Ambos os autores reconhecem que se dedicaram ao estudo da ação da bílis negra sobre o espírito porque eles mesmos sofriam de melancolia e desejavam livrar-se dela... Assim como no conto O Imortal, em que se misturam os acontecimentos de duas vidas diferentes, também no romance de Aletto lemos, de forma alternada, as aventuras do médico Andrés Vesalio, condenado à fogueira por haver dissecado um homem vivo, e a peregrinação mística de um cavaleiro e poeta. 

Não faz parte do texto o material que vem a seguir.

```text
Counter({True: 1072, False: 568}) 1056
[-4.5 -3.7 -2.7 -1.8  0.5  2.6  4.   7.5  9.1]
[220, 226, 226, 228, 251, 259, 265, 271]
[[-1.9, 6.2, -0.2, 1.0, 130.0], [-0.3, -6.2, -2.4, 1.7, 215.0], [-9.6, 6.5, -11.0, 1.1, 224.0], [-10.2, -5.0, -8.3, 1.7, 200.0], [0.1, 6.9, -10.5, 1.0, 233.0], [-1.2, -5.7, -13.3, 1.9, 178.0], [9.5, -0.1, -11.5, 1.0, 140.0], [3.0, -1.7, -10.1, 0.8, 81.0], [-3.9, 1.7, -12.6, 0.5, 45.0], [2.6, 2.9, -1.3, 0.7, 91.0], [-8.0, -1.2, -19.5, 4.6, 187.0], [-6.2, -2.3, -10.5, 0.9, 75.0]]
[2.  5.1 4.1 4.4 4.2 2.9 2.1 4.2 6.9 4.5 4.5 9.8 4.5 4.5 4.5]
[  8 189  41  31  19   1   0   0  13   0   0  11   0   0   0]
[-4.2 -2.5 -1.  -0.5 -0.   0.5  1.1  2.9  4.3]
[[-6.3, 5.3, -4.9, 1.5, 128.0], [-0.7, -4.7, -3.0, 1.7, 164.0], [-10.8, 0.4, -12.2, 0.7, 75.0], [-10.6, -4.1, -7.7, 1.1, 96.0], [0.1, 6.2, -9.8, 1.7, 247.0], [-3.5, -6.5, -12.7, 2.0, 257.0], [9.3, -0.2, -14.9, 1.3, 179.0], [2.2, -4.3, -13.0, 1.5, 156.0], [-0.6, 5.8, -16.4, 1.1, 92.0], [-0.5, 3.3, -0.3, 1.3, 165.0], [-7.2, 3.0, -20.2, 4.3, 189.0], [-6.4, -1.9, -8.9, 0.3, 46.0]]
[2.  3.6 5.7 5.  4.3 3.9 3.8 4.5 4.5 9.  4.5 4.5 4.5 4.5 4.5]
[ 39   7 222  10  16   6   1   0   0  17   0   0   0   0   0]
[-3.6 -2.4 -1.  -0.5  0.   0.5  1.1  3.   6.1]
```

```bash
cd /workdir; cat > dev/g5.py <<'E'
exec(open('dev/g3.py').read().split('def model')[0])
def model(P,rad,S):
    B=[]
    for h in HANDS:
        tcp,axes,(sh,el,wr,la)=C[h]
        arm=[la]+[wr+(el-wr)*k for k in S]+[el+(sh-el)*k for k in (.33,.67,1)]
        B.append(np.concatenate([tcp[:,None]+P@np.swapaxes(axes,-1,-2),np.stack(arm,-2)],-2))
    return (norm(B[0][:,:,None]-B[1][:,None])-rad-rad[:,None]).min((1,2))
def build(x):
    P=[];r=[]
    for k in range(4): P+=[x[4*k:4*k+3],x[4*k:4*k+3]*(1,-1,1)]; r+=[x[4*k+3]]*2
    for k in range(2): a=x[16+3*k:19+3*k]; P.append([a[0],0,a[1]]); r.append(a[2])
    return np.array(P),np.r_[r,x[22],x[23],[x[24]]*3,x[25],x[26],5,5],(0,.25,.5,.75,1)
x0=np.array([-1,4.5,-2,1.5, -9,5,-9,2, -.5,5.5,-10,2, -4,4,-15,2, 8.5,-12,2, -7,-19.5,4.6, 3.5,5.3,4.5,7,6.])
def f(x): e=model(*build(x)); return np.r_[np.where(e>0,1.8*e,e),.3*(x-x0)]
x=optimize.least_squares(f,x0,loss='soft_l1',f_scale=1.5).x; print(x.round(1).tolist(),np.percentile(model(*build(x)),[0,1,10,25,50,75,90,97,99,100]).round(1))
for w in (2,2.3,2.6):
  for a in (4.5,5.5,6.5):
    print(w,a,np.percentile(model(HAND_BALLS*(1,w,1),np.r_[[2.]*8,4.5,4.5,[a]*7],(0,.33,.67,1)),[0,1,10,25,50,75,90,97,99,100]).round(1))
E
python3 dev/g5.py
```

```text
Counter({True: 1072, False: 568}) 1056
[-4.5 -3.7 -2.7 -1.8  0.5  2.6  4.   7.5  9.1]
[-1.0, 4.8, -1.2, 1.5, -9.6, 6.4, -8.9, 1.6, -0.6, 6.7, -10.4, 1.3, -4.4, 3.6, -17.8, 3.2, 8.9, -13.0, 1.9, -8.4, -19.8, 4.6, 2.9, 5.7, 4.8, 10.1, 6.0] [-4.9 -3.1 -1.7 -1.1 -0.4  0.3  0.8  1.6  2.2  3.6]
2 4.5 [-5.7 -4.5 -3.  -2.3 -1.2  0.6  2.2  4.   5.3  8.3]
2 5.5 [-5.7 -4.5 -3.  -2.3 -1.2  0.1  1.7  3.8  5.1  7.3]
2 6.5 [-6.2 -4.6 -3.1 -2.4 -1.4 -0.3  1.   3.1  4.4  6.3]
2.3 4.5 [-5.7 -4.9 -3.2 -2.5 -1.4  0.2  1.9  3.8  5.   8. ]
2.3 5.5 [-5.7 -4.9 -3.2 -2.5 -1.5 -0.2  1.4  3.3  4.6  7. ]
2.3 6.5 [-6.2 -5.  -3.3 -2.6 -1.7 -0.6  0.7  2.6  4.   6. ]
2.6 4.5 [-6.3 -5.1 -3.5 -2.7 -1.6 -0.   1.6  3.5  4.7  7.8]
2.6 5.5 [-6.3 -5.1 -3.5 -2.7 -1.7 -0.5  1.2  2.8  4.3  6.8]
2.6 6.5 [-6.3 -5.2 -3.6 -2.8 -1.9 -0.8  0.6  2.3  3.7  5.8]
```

Tanto a pesquisa do médico, que quer provar que nossa anatomia é diferente da dos macacos (a nossa está povoada de demônios, os quais fabricam a tristeza), quanto as visões do peregrino, que ascende do inferno ao purgatório e entrevê o paraíso, são narradas numa linguagem saborosa, que reinventa um falar de uma suposta época remota. O encontro do médico com o poeta místico é o ponto alto do livro, mas quem rouba a cena, a meu ver, é um cachorro vira-lata que os acompanha a partir de então. Talvez ele seja um dos avatares de Argos, o cão de Ulisses deitado no esterco. As associações são vertiginosas neste romance, e o leitor, mesmo sem se dar conta, vai produzindo e introduzindo no enredo novas citações, fruto da sua leitura, as quais se acomodam muito bem àquilo que já está no texto, que é, nesse aspecto, um tecido de muitas cores, como diria Borges. Certamente a magia do livro reside nessa proliferação de citações reais e virtuais, as quais, no entanto, não deixam o texto pedante, pois ele é, do começo ao fim, ágil e acessível. Por isso, esta “minúscula” (como convém, talvez, aos apressados leitores de hoje) Anatomia da Melancolia se lê de uma assentada.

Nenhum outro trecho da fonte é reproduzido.